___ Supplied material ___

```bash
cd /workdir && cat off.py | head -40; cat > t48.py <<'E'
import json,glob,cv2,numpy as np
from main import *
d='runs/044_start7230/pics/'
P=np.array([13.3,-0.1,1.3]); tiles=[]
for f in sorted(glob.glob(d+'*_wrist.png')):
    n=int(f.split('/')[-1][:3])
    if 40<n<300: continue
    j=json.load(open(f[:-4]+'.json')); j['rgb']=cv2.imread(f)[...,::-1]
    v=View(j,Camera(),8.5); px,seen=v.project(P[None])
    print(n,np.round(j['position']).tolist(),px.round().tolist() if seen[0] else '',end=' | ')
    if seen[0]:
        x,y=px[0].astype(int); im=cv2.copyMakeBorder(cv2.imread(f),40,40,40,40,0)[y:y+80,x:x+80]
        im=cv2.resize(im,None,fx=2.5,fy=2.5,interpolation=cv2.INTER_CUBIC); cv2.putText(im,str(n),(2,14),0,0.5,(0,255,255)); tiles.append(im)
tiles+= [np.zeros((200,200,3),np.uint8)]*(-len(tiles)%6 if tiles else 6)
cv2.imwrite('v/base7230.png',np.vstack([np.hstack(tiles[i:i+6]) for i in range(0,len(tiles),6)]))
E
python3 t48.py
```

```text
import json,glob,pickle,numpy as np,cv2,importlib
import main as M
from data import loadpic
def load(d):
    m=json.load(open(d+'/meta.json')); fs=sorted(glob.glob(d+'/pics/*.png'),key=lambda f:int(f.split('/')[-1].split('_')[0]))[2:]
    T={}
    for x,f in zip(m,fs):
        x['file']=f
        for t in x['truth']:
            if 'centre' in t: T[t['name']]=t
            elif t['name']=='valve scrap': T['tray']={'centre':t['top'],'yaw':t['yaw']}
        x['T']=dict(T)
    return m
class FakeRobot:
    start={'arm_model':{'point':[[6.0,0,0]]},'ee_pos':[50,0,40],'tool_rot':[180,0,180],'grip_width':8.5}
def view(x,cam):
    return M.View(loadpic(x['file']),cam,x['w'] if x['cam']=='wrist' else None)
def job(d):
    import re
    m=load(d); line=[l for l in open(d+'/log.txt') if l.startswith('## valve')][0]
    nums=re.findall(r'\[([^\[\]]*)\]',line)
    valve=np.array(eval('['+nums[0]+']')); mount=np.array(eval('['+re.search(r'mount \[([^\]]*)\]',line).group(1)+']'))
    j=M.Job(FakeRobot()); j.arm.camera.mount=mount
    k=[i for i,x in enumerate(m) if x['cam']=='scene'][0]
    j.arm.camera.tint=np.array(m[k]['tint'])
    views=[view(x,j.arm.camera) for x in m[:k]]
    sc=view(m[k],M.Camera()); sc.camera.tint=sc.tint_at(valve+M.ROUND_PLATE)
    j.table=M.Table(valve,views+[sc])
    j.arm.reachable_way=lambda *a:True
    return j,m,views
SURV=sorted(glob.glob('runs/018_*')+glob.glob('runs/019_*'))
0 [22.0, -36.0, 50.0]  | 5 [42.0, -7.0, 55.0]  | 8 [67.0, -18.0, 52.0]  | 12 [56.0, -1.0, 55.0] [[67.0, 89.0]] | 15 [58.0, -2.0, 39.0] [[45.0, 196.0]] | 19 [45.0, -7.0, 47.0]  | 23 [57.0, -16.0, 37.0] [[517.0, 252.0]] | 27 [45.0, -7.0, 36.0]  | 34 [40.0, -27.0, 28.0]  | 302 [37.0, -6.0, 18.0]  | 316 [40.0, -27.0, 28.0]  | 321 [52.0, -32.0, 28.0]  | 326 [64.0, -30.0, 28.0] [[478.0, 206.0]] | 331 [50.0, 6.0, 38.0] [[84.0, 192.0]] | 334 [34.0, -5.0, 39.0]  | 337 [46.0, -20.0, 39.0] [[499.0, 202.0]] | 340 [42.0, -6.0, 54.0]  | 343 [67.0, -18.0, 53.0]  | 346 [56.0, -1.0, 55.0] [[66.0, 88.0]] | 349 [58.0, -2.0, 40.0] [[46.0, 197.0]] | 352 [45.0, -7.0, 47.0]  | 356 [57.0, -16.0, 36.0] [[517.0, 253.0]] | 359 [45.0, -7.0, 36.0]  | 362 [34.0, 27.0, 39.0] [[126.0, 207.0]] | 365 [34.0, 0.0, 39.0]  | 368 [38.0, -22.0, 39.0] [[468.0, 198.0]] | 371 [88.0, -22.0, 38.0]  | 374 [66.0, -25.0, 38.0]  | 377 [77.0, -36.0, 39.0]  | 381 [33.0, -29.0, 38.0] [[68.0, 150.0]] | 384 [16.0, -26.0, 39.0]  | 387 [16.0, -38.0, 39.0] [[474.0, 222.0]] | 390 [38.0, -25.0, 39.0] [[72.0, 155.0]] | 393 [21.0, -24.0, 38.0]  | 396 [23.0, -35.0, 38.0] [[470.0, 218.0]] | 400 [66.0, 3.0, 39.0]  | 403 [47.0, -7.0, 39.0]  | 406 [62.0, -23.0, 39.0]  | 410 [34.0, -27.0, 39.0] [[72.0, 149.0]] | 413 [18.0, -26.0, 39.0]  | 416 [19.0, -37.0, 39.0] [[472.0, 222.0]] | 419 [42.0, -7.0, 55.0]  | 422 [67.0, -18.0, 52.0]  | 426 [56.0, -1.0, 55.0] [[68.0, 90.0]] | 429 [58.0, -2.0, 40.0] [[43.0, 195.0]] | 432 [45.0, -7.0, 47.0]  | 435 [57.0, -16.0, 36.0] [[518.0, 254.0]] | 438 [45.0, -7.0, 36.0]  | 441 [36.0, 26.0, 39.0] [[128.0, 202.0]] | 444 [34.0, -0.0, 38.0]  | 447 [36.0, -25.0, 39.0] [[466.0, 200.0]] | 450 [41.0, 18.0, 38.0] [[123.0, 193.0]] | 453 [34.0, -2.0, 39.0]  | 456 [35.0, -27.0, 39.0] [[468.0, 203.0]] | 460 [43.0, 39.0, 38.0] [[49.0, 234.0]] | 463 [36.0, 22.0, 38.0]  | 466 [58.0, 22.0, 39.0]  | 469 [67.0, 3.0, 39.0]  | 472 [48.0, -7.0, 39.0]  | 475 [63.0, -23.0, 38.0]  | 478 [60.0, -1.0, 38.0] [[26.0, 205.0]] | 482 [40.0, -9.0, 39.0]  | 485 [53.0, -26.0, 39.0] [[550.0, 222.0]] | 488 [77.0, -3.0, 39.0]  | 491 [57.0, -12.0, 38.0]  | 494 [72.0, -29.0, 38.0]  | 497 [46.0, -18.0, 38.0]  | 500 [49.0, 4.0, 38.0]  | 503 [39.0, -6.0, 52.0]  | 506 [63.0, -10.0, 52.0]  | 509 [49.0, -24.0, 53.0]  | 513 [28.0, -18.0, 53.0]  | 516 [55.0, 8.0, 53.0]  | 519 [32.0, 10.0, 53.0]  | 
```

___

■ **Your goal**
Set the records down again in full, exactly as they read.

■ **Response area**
```bash
cd /workdir && cat off.py | head -40; cat > t48.py <<'E'
import json,glob,cv2,numpy as np
from main import *
d='runs/044_start7230/pics/'
P=np.array([13.3,-0.1,1.3]); tiles=[]
for f in sorted(glob.glob(d+'*_wrist.png')):
    n=int(f.split('/')[-1][:3])
    if 40<n<300: continue
    j=json.load(open(f[:-4]+'.json')); j['rgb']=cv2.imread(f)[...,::-1]
    v=View(j,Camera(),8.5); px,seen=v.project(P[None])
    print(n,np.round(j['position']).tolist(),px.round().tolist() if seen[0] else '',end=' | ')
    if seen[0]:
        x,y=px[0].astype(int); im=cv2.copyMakeBorder(cv2.imread(f),40,40,40,40,0)[y:y+80,x:x+80]
        im=cv2.resize(im,None,fx=2.5,fy=2.5,interpolation=cv2.INTER_CUBIC); cv2.putText(im,str(n),(2,14),0,0.5,(0,255,255)); tiles.append(im)
tiles+= [np.zeros((200,200,3),np.uint8)]*(-len(tiles)%6 if tiles else 6)
cv2.imwrite('v/base7230.png',np.vstack([np.hstack(tiles[i:i+6]) for i in range(0,len(tiles),6)]))
E
python3 t48.py
```

```text
import json,glob,pickle,numpy as np,cv2,importlib
import main as M
from data import loadpic
def load(d):
    m=json.load(open(d+'/meta.json')); fs=sorted(glob.glob(d+'/pics/*.png'),key=lambda f:int(f.split('/')[-1].split('_')[0]))[2:]
    T={}
    for x,f in zip(m,fs):
        x['file']=f
        for t in x['truth']:
            if 'centre' in t: T[t['name']]=t
            elif t['name']=='valve scrap': T['tray']={'centre':t['top'],'yaw':t['yaw']}
        x['T']=dict(T)
    return m
class FakeRobot:
    start={'arm_model':{'point':[[6.0,0,0]]},'ee_pos':[50,0,40],'tool_rot':[180,0,180],'grip_width':8.5}
def view(x,cam):
    return M.View(loadpic(x['file']),cam,x['w'] if x['cam']=='wrist' else None)
def job(d):
    import re
    m=load(d); line=[l for l in open(d+'/log.txt') if l.startswith('## valve')][0]
    nums=re.findall(r'\[([^\[\]]*)\]',line)
    valve=np.array(eval('['+nums[0]+']')); mount=np.array(eval('['+re.search(r'mount \[([^\]]*)\]',line).group(1)+']'))
    j=M.Job(FakeRobot()); j.arm.camera.mount=mount
    k=[i for i,x in enumerate(m) if x['cam']=='scene'][0]
    j.arm.camera.tint=np.array(m[k]['tint'])
    views=[view(x,j.arm.camera) for x in m[:k]]
    sc=view(m[k],M.Camera()); sc.camera.tint=sc.tint_at(valve+M.ROUND_PLATE)
    j.table=M.Table(valve,views+[sc])
    j.arm.reachable_way=lambda *a:True
    return j,m,views
SURV=sorted(glob.glob('runs/018_*')+glob.glob('runs/019_*'))
0 [22.0, -36.0, 50.0]  | 5 [42.0, -7.0, 55.0]  | 8 [67.0, -18.0, 52.0]  | 12 [56.0, -1.0, 55.0] [[67.0, 89.0]] | 15 [58.0, -2.0, 39.0] [[45.0, 196.0]] | 19 [45.0, -7.0, 47.0]  | 23 [57.0, -16.0, 37.0] [[517.0, 252.0]] | 27 [45.0, -7.0, 36.0]  | 34 [40.0, -27.0, 28.0]  | 302 [37.0, -6.0, 18.0]  | 316 [40.0, -27.0, 28.0]  | 321 [52.0, -32.0, 28.0]  | 326 [64.0, -30.0, 28.0] [[478.0, 206.0]] | 331 [50.0, 6.0, 38.0] [[84.0, 192.0]] | 334 [34.0, -5.0, 39.0]  | 337 [46.0, -20.0, 39.0] [[499.0, 202.0]] | 340 [42.0, -6.0, 54.0]  | 343 [67.0, -18.0, 53.0]  | 346 [56.0, -1.0, 55.0] [[66.0, 88.0]] | 349 [58.0, -2.0, 40.0] [[46.0, 197.0]] | 352 [45.0, -7.0, 47.0]  | 356 [57.0, -16.0, 36.0] [[517.0, 253.0]] | 359 [45.0, -7.0, 36.0]  | 362 [34.0, 27.0, 39.0] [[126.0, 207.0]] | 365 [34.0, 0.0, 39.0]  | 368 [38.0, -22.0, 39.0] [[468.0, 198.0]] | 371 [88.0, -22.0, 38.0]  | 374 [66.0, -25.0, 38.0]  | 377 [77.0, -36.0, 39.0]  | 381 [33.0, -29.0, 38.0] [[68.0, 150.0]] | 384 [16.0, -26.0, 39.0]  | 387 [16.0, -38.0, 39.0] [[474.0, 222.0]] | 390 [38.0, -25.0, 39.0] [[72.0, 155.0]] | 393 [21.0, -24.0, 38.0]  | 396 [23.0, -35.0, 38.0] [[470.0, 218.0]] | 400 [66.0, 3.0, 39.0]  | 403 [47.0, -7.0, 39.0]  | 406 [62.0, -23.0, 39.0]  | 410 [34.0, -27.0, 39.0] [[72.0, 149.0]] | 413 [18.0, -26.0, 39.0]  | 416 [19.0, -37.0, 39.0] [[472.0, 222.0]] | 419 [42.0, -7.0, 55.0]  | 422 [67.0, -18.0, 52.0]  | 426 [56.0, -1.0, 55.0] [[68.0, 90.0]] | 429 [58.0, -2.0, 40.0] [[43.0, 195.0]] | 432 [45.0, -7.0, 47.0]  | 435 [57.0, -16.0, 36.0] [[518.0, 254.0]] | 438 [45.0, -7.0, 36.0]  | 441 [36.0, 26.0, 39.0] [[128.0, 202.0]] | 444 [34.0, -0.0, 38.0]  | 447 [36.0, -25.0, 39.0] [[466.0, 200.0]] | 450 [41.0, 18.0, 38.0] [[123.0, 193.0]] | 453 [34.0, -2.0, 39.0]  | 456 [35.0, -27.0, 39.0] [[468.0, 203.0]] | 460 [43.0, 39.0, 38.0] [[49.0, 234.0]] | 463 [36.0, 22.0, 38.0]  | 466 [58.0, 22.0, 39.0]  | 469 [67.0, 3.0, 39.0]  | 472 [48.0, -7.0, 39.0]  | 475 [63.0, -23.0, 38.0]  | 478 [60.0, -1.0, 38.0] [[26.0, 205.0]] | 482 [40.0, -9.0, 39.0]  | 485 [53.0, -26.0, 39.0] [[550.0, 222.0]] | 488 [77.0, -3.0, 39.0]  | 491 [57.0, -12.0, 38.0]  | 494 [72.0, -29.0, 38.0]  | 497 [46.0, -18.0, 38.0]  | 500 [49.0, 4.0, 38.0]  | 503 [39.0, -6.0, 52.0]  | 506 [63.0, -10.0, 52.0]  | 509 [49.0, -24.0, 53.0]  | 513 [28.0, -18.0, 53.0]  | 516 [55.0, 8.0, 53.0]  | 519 [32.0, 10.0, 53.0]  | 
```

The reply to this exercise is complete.